- Artwork for French vinyl release

Single by Amanda Lear

from the album Never Trust a Pretty Face
- Released: 1979
- Recorded: 1978
- Genre: Euro disco
- Length: 5:05
- Label: Ariola, Epic
- Songwriters: Anthony Monn, Amanda Lear
- Producer: Anthony Monn

Amanda Lear singles chronology
| "The Sphinx" (1978) | "Fashion Pack" (1979) | "Fabulous (Lover, Love Me)" (1979) |

= Fashion Pack =

"Fashion Pack" (also known as "Fashion Pack (Studio 54)") is a song by French singer Amanda Lear from her third album Never Trust a Pretty Face, released in 1979 by Ariola Records.

== Song information ==
The song was composed and produced by Lear's long-time collaborator, Anthony Monn. Musically, it showcases mainstream disco sound, which in the second half of the 1970s was at the peak of its popularity. The lyrics, written by Amanda Lear, focus on positive aspects of fame and capture the eminence of the Manhattan-based nightclub Studio 54 at the time – hence the subtitle added on the single cover. Name-checked are some of its most famous attendees, such as Andy Warhol, Margaux Hemingway, Francesco Scavullo, Liza Minnelli, Bianca Jagger and Paloma Picasso. The song references the fashion and celebrity magazines Vogue, Women's Wear Daily, Interview and Ritz, as well as such activities as "travolting", "sniffing" and travelling by Concorde. The second verse of the song tells about Paris and its trendy venues Maxim's, Le Palace and Chez Régine. It also references the names of famous French fashion designers Yves Saint Laurent and Loulou de la Falaise.

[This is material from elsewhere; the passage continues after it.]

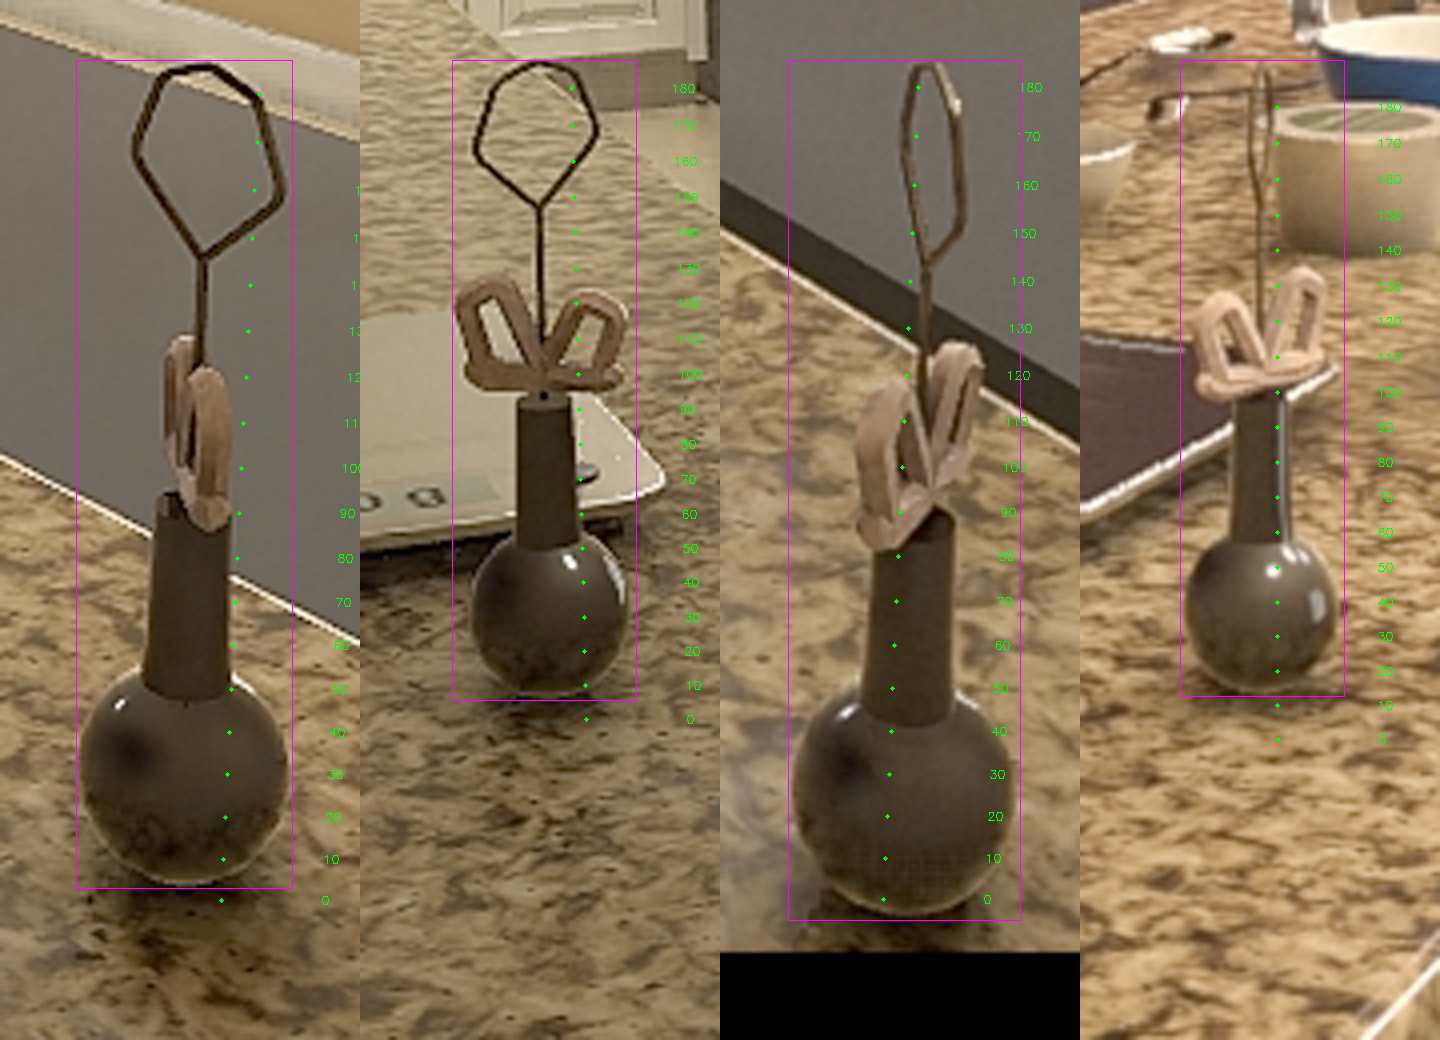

"Fashion Pack" was released as the single in 1979 to promote Lear's third studio album, Never Trust a Pretty Face, heavily edited from its original album length of 5:05. The B-side was "Black Holes" on most single releases, "Lili Marleen" in Italy and Japan, "Intellectually" in Canada, and "Forget It" in Russia. "Fashion Pack" was heavily promoted by TV performances and reached the top 40 in charts across Europe. The song remains one of Lear's biggest hits of the disco era.

The singer has re-recorded "Fashion Pack" three times in the later years, first for the 1993 dance comeback album Cadavrexquis. To reflect changing fashions, the new, updated lyrics replaced most names from the original version with artists and designers more relevant to the early 1990s, such as Naomi Campbell, Madonna, Jean-Paul Gaultier, Thierry Mugler and Vanessa Paradis. Any references to the 1970s disco era are also removed and Studio 54 is replaced with the word "discothèque".

In 1998, Lear released a new version of the song on the album Back in Your Arms, which mostly consisted of re-recordings of her classic hits. That version retained the subtitle "Studio 54", the characteristic disco arrangement and most of the original lyrics, adding only Claudia Schiffer and Sylvester Stallone. In 2016, she recorded another version for the album Let Me Entertain You. The lyrics included names from first two versions and added Joe Dallesandro, Kate Moss, Chanel and Dior, also mentioning Paris Fashion Week, the magazine Vanity Fair and Instagram.

== Track listing ==

- 7" Single
A. "Fashion Pack" – 4:24
B. "Black Holes" – 5:00

- Italian 7" Single
A. "Fashion Pack" – 4:27
B. "Lili Marleen" – 4:45

- Japanese 7" Single
A. "Fashion Pack" – 3:37
B. "Lili Marleen" – 4:40

- Soviet 7" Single
A. "Реклама вокруг нас" ("Fashion Pack") – 5:05
B. "Забудь это" ("Forget It") – 4:10

- Canadian 7" Single
A. "Fashion Pack" – 3:29
B. "Intellectually" – 3:40

- 12" Single
A. "Fashion Pack" – 5:05
B. "Black Holes" – 5:00

- Italian 12" Single
A. "Fashion Pack" – 5:09
B. "Lili Marleen" – 4:45

== Chart performance ==

| Chart (1979) | Peak position |
|---|---|
| Belgium (Ultratop 50 Flanders) | 27 |
| France (IFOP) | 35 |
| Netherlands (Single Top 100) | 50 |
| Sweden (Sverigetopplistan) | 13 |
| West Germany (GfK) | 24 |

== Cover versions ==
- "Fashion Pack" was performed by Louise English and Sue Upton during the "Madame Louise Summer Collection" segment of the March 5, 1980 edition of The Benny Hill Show.
- Italian singer Anna Clementi covered the song on her 2012 album Fräulein Annie.